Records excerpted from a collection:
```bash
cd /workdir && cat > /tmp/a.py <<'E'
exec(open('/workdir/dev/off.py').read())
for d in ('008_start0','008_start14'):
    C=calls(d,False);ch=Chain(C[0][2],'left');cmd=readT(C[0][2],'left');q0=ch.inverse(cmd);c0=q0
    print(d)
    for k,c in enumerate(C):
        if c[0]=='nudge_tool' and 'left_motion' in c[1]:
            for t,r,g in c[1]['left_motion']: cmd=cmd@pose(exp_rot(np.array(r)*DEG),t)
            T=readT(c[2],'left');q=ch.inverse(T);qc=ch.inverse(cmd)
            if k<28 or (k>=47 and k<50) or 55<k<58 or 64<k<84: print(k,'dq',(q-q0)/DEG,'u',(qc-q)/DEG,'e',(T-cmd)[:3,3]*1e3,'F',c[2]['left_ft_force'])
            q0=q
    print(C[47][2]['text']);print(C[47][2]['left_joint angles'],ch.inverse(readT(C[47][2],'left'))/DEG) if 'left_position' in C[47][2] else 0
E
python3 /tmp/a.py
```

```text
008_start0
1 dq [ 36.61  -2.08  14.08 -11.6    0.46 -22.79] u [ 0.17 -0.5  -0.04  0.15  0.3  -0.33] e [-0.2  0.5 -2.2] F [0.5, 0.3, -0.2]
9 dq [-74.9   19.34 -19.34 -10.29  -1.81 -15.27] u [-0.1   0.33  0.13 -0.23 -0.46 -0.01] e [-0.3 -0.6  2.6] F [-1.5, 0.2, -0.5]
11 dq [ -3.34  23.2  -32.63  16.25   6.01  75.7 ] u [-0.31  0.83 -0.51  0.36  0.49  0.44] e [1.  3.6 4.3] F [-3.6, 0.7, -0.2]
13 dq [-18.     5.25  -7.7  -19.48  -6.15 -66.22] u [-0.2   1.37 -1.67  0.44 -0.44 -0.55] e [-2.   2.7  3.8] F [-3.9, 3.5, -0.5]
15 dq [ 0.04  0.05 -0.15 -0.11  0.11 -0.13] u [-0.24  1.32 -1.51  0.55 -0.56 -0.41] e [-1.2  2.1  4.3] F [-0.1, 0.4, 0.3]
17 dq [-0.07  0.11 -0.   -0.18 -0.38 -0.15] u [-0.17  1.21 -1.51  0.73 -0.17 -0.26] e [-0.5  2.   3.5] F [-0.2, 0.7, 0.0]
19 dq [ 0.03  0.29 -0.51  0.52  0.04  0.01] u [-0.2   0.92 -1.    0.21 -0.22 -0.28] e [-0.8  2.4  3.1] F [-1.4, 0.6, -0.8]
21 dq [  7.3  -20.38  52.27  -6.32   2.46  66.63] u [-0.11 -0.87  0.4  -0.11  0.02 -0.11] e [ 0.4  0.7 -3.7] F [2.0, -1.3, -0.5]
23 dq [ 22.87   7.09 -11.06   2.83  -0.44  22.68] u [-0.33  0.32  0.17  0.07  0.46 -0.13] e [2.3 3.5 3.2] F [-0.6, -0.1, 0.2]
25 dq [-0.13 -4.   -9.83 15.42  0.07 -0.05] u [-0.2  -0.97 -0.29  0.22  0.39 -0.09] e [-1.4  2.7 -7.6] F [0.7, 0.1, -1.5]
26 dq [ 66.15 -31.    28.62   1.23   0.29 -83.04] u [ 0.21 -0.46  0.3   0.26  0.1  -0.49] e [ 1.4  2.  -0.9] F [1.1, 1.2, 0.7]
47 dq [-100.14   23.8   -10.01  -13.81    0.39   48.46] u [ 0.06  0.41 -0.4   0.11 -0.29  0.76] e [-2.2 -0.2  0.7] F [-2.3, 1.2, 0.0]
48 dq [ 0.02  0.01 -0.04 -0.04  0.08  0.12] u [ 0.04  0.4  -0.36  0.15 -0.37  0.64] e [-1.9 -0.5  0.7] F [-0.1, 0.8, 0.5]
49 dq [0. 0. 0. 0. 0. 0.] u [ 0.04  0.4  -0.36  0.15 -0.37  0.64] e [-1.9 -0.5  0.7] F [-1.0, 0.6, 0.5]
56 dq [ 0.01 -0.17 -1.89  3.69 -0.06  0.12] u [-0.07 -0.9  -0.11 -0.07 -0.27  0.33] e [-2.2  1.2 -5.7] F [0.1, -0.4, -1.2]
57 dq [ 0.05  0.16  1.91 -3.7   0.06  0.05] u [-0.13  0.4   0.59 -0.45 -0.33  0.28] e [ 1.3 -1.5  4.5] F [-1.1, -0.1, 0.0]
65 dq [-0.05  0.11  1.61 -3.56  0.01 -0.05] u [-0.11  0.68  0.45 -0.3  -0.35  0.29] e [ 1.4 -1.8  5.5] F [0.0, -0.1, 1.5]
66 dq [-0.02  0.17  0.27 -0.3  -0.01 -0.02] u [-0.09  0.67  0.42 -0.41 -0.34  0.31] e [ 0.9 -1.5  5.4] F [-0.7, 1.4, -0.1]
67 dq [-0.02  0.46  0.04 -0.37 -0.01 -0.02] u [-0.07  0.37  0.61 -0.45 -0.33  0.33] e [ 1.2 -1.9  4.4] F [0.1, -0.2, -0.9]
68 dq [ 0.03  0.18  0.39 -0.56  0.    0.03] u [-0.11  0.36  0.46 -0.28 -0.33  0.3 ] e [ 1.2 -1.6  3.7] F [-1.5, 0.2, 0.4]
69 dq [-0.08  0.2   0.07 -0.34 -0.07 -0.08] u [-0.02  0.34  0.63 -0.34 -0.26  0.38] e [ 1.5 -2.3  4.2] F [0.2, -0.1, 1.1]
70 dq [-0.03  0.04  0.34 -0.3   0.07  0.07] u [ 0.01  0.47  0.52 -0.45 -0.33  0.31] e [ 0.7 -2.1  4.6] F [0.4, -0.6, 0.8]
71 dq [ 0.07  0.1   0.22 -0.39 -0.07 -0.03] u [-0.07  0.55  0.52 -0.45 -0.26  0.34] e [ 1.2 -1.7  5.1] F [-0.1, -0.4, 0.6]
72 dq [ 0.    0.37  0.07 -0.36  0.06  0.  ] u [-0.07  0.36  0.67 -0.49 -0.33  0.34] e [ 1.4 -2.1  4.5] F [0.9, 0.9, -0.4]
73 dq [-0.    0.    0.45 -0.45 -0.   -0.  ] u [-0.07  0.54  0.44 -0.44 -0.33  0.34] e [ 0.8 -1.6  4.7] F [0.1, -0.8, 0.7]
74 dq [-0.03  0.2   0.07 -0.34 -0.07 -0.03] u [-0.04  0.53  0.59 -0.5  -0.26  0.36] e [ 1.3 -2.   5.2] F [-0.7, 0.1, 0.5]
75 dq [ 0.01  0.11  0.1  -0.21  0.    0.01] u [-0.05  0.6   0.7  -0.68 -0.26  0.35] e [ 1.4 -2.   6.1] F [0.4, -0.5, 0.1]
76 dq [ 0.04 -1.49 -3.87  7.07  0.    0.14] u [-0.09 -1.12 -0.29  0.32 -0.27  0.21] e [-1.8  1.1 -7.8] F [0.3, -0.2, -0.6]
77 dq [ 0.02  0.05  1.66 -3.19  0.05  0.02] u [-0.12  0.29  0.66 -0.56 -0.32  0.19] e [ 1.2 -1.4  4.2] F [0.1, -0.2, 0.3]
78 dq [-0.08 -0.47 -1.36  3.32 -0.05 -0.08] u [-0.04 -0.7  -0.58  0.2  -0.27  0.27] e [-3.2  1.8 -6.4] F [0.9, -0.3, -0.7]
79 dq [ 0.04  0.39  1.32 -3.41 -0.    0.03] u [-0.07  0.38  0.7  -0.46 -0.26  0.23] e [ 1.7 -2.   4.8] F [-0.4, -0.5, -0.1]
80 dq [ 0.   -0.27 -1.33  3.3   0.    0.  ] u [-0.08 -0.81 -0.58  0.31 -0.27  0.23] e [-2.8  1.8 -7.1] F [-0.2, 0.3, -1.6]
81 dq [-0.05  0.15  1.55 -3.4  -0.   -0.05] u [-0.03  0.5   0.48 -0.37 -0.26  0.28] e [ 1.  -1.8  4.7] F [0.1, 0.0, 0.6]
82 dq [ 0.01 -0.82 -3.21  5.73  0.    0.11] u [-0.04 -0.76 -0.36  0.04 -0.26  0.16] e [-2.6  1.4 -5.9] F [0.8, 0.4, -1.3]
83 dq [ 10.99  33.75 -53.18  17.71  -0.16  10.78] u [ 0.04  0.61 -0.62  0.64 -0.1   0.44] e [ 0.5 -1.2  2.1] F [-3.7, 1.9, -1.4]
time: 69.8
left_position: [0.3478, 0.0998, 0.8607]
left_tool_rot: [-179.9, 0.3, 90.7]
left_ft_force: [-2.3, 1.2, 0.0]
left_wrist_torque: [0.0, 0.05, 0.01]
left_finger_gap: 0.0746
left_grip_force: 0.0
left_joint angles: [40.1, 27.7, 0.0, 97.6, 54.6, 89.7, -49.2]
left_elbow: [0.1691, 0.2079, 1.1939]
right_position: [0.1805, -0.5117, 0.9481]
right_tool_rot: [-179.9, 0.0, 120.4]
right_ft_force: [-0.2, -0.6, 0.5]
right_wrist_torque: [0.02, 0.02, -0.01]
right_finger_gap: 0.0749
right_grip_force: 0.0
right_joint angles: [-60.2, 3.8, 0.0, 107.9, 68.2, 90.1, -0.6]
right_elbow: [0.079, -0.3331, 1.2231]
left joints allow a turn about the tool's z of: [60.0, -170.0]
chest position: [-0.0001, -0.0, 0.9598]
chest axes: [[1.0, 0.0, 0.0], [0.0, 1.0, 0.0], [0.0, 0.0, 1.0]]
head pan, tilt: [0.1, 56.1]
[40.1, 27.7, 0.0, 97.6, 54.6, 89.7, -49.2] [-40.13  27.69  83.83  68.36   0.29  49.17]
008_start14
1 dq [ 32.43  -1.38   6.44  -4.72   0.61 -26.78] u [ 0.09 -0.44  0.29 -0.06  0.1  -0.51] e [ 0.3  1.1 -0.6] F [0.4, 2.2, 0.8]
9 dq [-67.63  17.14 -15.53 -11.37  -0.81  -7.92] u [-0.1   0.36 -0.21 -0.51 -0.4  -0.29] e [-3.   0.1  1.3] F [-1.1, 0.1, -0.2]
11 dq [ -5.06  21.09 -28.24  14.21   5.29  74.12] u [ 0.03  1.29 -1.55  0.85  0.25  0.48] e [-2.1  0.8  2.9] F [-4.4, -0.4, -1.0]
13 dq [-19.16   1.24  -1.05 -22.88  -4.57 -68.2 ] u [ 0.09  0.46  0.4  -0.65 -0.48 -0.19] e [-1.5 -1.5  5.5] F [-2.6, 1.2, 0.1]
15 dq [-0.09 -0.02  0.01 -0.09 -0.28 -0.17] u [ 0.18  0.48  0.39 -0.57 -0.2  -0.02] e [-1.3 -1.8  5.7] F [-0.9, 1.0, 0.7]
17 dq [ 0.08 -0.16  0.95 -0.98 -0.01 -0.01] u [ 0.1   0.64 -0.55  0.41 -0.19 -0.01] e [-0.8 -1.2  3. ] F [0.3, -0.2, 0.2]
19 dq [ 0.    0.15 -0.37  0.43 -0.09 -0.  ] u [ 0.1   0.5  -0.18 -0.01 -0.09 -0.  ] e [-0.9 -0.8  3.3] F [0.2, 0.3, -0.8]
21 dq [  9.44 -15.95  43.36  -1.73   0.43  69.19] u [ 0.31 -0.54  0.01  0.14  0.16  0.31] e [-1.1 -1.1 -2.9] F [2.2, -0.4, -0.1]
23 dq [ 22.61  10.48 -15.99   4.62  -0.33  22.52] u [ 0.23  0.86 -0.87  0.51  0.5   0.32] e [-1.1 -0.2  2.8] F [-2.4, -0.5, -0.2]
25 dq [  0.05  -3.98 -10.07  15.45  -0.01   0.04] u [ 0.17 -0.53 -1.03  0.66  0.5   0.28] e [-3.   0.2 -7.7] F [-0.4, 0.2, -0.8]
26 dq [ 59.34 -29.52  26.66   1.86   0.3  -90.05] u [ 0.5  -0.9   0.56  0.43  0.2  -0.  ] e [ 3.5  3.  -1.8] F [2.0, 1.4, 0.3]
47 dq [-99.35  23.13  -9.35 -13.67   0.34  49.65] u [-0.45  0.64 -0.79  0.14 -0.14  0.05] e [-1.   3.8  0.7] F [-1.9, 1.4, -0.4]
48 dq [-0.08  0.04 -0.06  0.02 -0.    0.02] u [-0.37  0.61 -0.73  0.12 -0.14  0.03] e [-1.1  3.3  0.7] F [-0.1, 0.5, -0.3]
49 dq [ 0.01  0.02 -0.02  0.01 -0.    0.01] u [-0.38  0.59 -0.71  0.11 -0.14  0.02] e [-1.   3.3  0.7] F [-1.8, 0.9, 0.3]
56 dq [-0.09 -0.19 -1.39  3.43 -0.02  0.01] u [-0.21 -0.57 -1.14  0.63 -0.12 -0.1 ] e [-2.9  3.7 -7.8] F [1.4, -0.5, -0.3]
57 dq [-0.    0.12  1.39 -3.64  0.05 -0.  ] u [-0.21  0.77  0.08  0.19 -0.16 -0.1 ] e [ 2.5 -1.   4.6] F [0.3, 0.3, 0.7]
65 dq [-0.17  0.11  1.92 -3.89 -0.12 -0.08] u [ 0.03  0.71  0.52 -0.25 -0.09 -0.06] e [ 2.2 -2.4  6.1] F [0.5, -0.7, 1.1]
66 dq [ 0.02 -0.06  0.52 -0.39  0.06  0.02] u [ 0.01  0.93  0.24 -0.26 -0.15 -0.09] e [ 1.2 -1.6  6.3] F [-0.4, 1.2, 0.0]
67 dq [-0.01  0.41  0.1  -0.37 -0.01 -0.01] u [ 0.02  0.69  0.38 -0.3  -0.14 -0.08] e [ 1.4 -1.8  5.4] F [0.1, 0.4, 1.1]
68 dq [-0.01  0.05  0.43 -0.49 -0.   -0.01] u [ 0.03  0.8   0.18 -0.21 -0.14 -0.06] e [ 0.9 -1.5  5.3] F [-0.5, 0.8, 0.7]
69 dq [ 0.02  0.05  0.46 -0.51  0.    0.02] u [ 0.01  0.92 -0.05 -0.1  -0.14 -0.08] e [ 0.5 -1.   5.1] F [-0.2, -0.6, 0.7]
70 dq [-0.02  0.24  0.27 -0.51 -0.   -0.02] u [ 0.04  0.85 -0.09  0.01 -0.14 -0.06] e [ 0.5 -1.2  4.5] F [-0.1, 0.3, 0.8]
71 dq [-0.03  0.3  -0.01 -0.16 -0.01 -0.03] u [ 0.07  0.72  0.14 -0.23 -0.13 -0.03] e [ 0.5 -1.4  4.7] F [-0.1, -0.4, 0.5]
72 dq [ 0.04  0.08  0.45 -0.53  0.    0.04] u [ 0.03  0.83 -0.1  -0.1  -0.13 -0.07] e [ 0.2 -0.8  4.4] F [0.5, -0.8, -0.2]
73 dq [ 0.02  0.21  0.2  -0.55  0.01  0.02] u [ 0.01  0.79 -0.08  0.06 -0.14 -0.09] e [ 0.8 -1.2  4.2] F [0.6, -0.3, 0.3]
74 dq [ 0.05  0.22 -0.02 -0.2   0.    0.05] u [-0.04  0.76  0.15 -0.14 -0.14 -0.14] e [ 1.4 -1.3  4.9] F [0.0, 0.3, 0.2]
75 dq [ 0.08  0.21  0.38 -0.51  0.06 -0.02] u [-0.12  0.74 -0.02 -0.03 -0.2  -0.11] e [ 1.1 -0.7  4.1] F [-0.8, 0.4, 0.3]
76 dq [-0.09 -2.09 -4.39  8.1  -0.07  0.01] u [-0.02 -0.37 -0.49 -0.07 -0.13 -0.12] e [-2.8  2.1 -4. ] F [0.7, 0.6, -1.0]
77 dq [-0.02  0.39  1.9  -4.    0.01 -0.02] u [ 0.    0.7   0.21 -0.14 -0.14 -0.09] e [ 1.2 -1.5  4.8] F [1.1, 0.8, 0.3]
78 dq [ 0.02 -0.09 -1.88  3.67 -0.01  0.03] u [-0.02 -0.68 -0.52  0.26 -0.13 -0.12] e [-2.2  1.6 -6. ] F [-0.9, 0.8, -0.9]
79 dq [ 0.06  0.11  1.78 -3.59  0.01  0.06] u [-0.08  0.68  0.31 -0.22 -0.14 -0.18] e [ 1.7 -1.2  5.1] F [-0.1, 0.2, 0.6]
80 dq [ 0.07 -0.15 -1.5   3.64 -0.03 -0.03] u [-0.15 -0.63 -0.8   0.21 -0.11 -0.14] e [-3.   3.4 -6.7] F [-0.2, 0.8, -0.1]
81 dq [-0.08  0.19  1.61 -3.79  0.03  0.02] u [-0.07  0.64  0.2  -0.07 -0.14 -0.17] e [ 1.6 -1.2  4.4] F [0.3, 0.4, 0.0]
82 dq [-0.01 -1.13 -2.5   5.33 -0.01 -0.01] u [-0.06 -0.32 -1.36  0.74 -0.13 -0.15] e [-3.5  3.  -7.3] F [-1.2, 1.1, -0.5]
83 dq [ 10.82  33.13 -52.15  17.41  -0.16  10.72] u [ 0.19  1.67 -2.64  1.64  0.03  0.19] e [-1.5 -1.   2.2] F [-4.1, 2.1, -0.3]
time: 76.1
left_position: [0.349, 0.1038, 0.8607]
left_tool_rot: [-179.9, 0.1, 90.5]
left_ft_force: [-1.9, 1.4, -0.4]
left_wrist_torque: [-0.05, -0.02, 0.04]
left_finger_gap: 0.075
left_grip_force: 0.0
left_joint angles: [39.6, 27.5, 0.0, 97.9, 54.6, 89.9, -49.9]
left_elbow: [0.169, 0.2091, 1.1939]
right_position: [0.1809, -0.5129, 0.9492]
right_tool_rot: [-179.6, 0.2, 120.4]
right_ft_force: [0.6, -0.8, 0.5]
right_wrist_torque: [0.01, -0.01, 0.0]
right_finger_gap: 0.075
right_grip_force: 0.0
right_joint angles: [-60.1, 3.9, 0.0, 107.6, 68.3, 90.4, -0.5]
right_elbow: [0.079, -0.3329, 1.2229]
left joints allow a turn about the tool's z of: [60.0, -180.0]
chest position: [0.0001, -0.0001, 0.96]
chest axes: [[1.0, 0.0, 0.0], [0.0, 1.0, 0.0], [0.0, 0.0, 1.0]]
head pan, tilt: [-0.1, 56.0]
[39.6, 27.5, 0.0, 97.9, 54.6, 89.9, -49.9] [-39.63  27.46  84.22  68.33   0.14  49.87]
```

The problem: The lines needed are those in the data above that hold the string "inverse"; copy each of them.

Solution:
    C=calls(d,False);ch=Chain(C[0][2],'left');cmd=readT(C[0][2],'left');q0=ch.inverse(cmd);c0=q0
            T=readT(c[2],'left');q=ch.inverse(T);qc=ch.inverse(cmd)
    print(C[47][2]['text']);print(C[47][2]['left_joint angles'],ch.inverse(readT(C[47][2],'left'))/DEG) if 'left_position' in C[47][2] else 0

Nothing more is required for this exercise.